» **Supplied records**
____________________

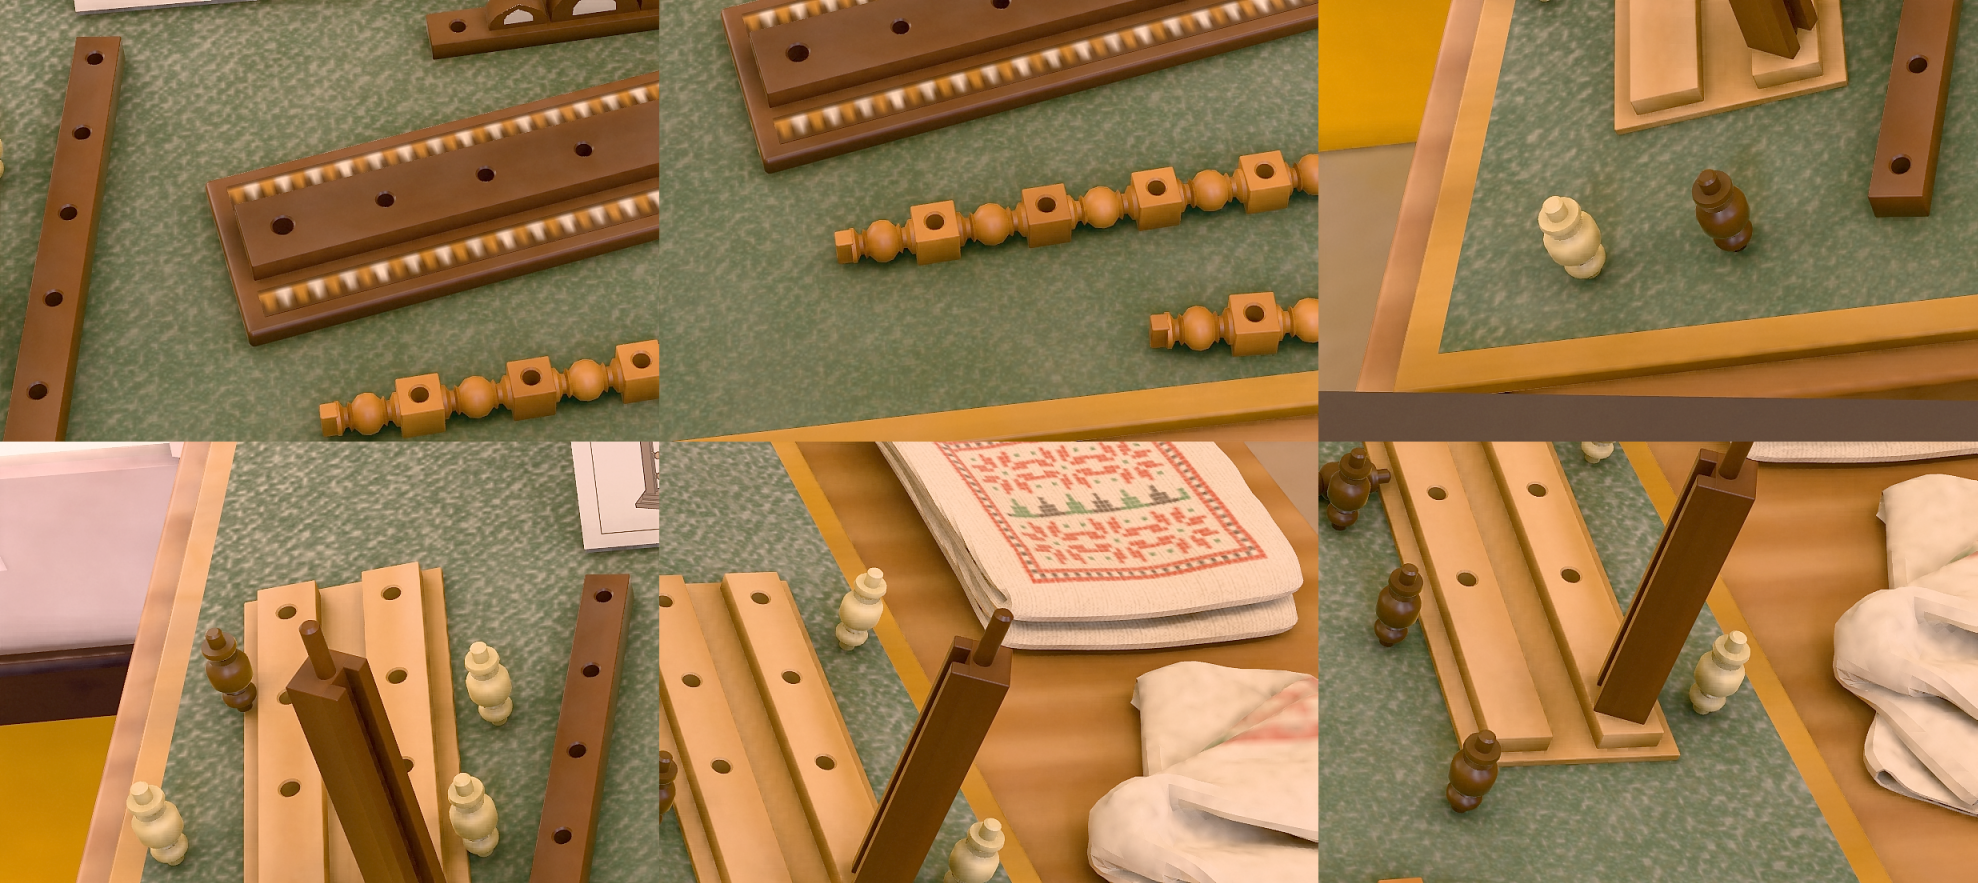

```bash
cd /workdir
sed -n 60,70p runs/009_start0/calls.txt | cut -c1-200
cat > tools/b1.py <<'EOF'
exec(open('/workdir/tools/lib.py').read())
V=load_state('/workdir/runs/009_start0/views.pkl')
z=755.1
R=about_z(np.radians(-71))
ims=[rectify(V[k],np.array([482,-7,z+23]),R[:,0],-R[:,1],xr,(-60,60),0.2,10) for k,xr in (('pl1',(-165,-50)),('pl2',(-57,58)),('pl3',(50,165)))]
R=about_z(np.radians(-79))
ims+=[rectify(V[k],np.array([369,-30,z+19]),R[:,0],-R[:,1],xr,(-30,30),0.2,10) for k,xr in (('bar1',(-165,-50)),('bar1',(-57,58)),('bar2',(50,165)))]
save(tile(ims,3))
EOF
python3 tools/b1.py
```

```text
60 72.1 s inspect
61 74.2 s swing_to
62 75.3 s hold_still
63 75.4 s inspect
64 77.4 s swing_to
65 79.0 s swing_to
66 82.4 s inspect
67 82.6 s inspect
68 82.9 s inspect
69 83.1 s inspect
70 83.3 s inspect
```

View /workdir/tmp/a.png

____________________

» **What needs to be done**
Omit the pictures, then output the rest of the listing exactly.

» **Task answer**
```bash
cd /workdir
sed -n 60,70p runs/009_start0/calls.txt | cut -c1-200
cat > tools/b1.py <<'EOF'
exec(open('/workdir/tools/lib.py').read())
V=load_state('/workdir/runs/009_start0/views.pkl')
z=755.1
R=about_z(np.radians(-71))
ims=[rectify(V[k],np.array([482,-7,z+23]),R[:,0],-R[:,1],xr,(-60,60),0.2,10) for k,xr in (('pl1',(-165,-50)),('pl2',(-57,58)),('pl3',(50,165)))]
R=about_z(np.radians(-79))
ims+=[rectify(V[k],np.array([369,-30,z+19]),R[:,0],-R[:,1],xr,(-30,30),0.2,10) for k,xr in (('bar1',(-165,-50)),('bar1',(-57,58)),('bar2',(50,165)))]
save(tile(ims,3))
EOF
python3 tools/b1.py
```

```text
60 72.1 s inspect
61 74.2 s swing_to
62 75.3 s hold_still
63 75.4 s inspect
64 77.4 s swing_to
65 79.0 s swing_to
66 82.4 s inspect
67 82.6 s inspect
68 82.9 s inspect
69 83.1 s inspect
70 83.3 s inspect
```

View /workdir/tmp/a.png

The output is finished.